Anatomical Echoes in Geometric Shapes

What makes a current exhibition particularly revelatory is the way it follows these anatomical influences in pieces that initially appear purely non-representational. During the middle of the 1980s, the artist created a group of shaped canvases – trapeziums, as they came to be known. Contemporary critics categorized them under the trendy neo-geo label. Yet, the actual inspiration was found subsequently, during an archival review of her possessions.

“I asked her, how do you produce the trapeziums?” remembers a scholar. “And she told me, it’s very simple, it’s a human face.” The signature tones – known among associates as her personal red and blue – were the exact shades she’d been using to illustrate the two main arteries of the neck for a surgical anatomy textbook utilized in medical faculties across Europe. “The connection was that both colors surfaced simultaneously,” the explanation continues. The shaped canvases were essentially distilled anatomical studies – created concurrently with her daytime medical drawing.

Shifting to Natural Materials

During the transition into the 1980s, the artist's work shifted direction again. She started making assemblages from twigs secured with hide. She composed displays of skeletal fragments, flower parts, herbs and soot. Inquired regarding the change to ephemeral components, the artist stated that contemporary art had “dried up intellectually”. She felt an urge to break boundaries – to engage with truly ephemeral substances in reaction to a creatively arid landscape.
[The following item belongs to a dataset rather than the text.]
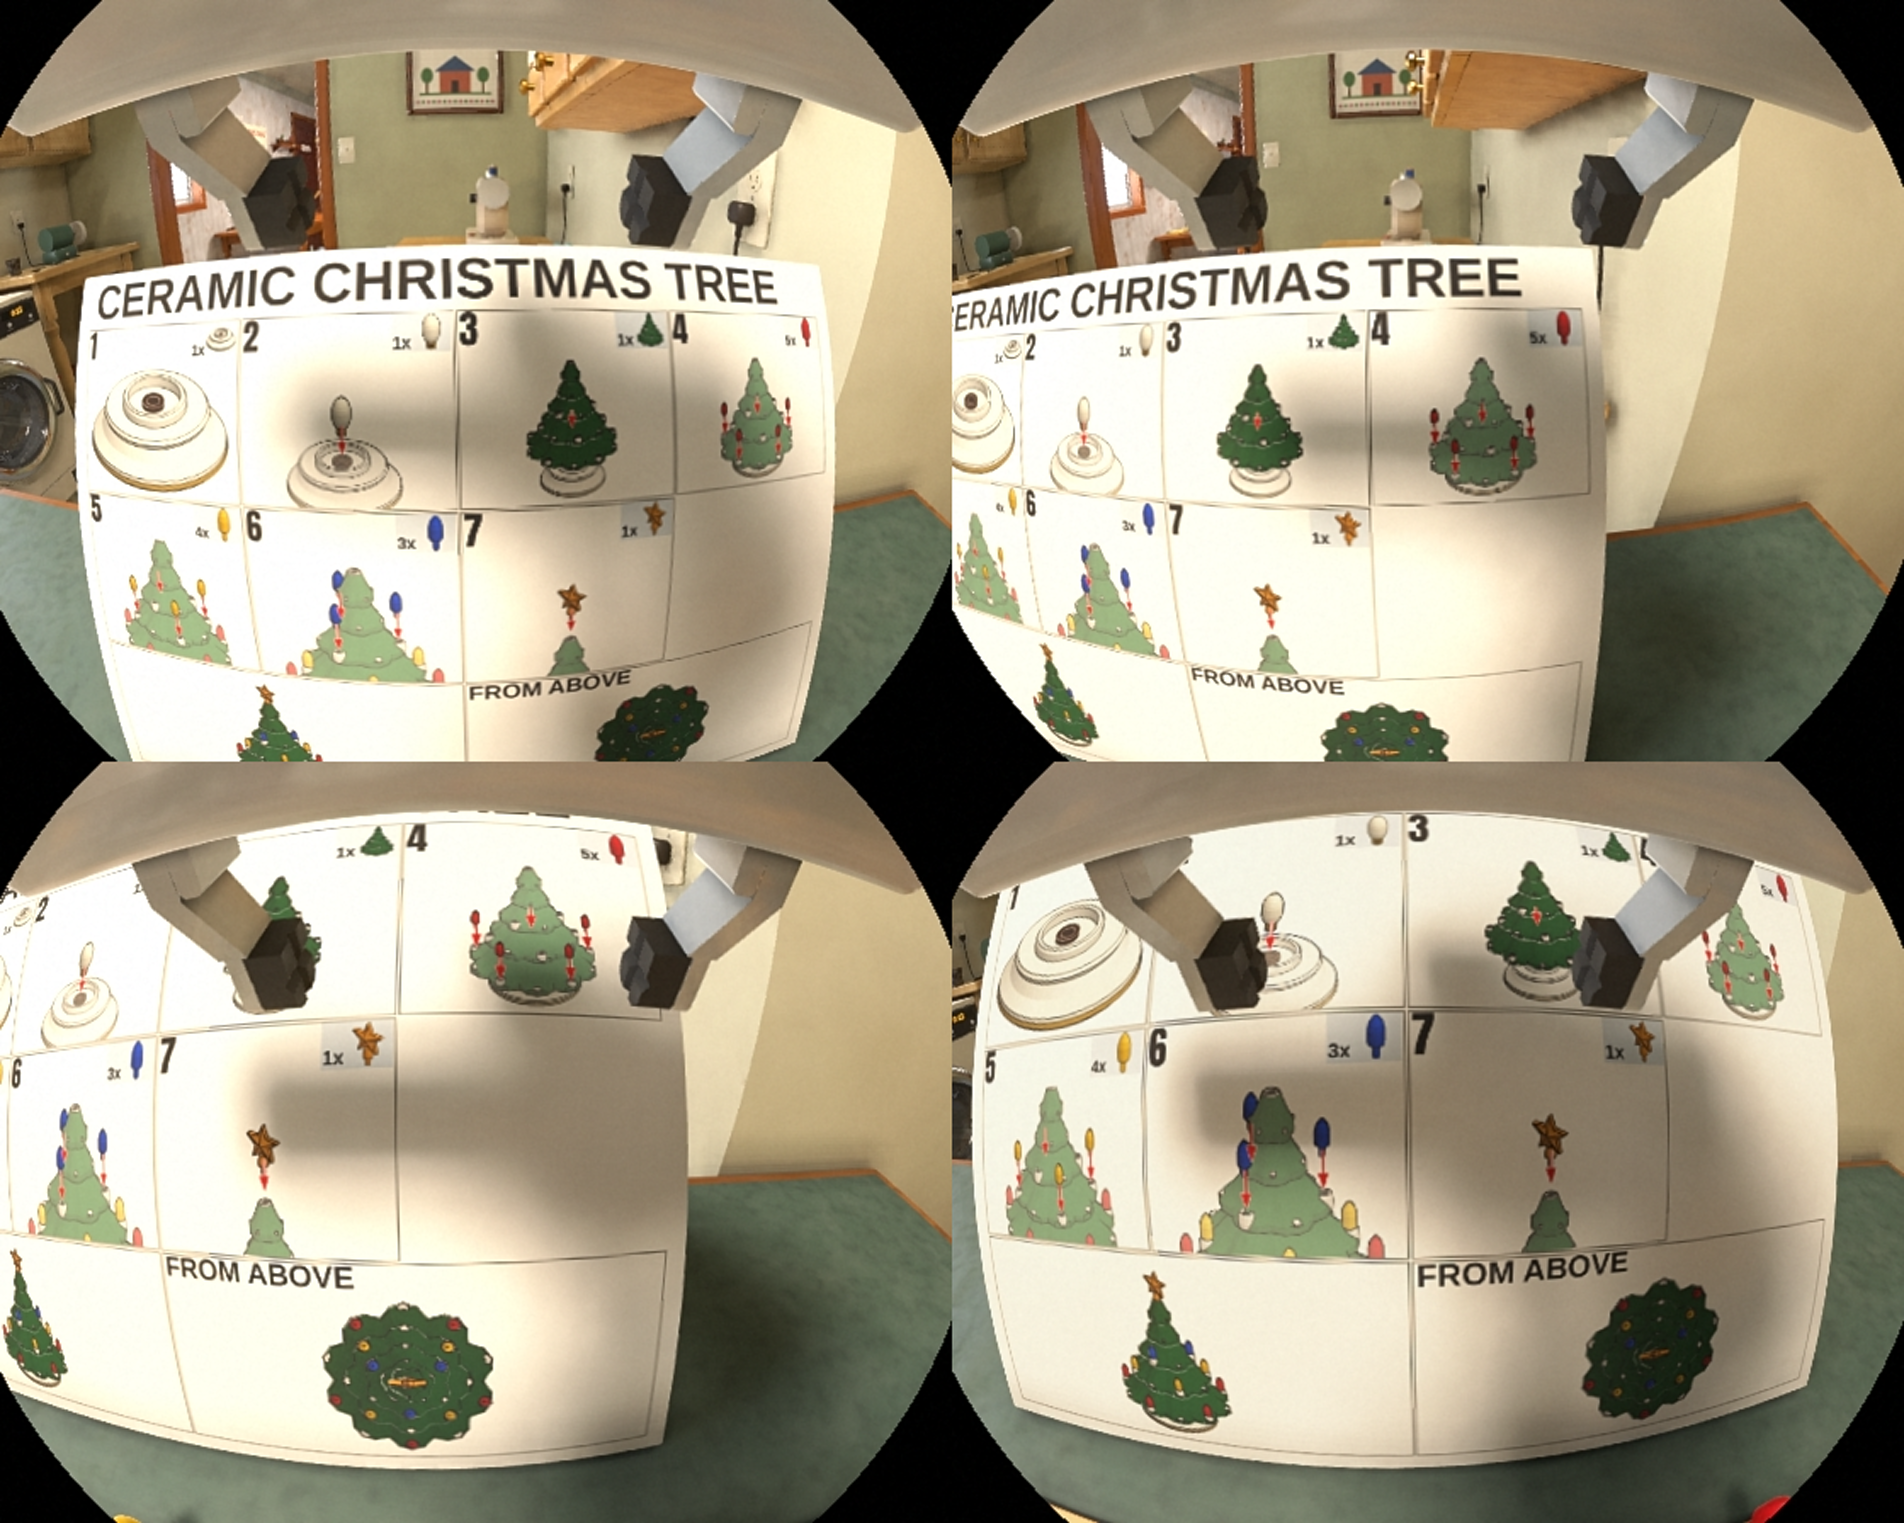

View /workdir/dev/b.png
One work from 1979, 100 Roses, featured her denuding a century of flowers. She wove the stems into circles on the ground placing the foliage and petals within. When encountered during exhibition preparation, the piece retained its potency – the organic matter now fully desiccated yet astonishingly whole. “The aroma remains,” a commentator notes. “The hue has endured.”

The Artist of Mystery

“I prefer to stay cryptic, to hide my intentions,” she revealed in terminal-year interviews. Obscurity was her technique. At times, she showed inauthentic creations concealing genuine artworks beneath her bed. She destroyed certain drawings, only retaining signed reproductions. Even with showings at prestigious exhibitions and being celebrated as a pioneering figure, she granted virtually no press access and her output stayed mostly obscure internationally. An ongoing display represents the initial large-scale presentation of her work internationally.

Confronting the Violence of War

Subsequently, the nineties dawned with the outbreak of conflict. War came to her city. She reacted with a collection of assembled pieces. She pasted newspaper photographs and text directly on to board. She photocopied and enlarged them. Then she obscured the surface with paint – dark stripes akin to product codes. {Geometric forms obscured the images beneath|Angular shapes hid the pictures below|

Nathaniel Sanders
Nathaniel Sanders

A writer and philosopher exploring the intersections of chance, psychology, and human experience through engaging narratives.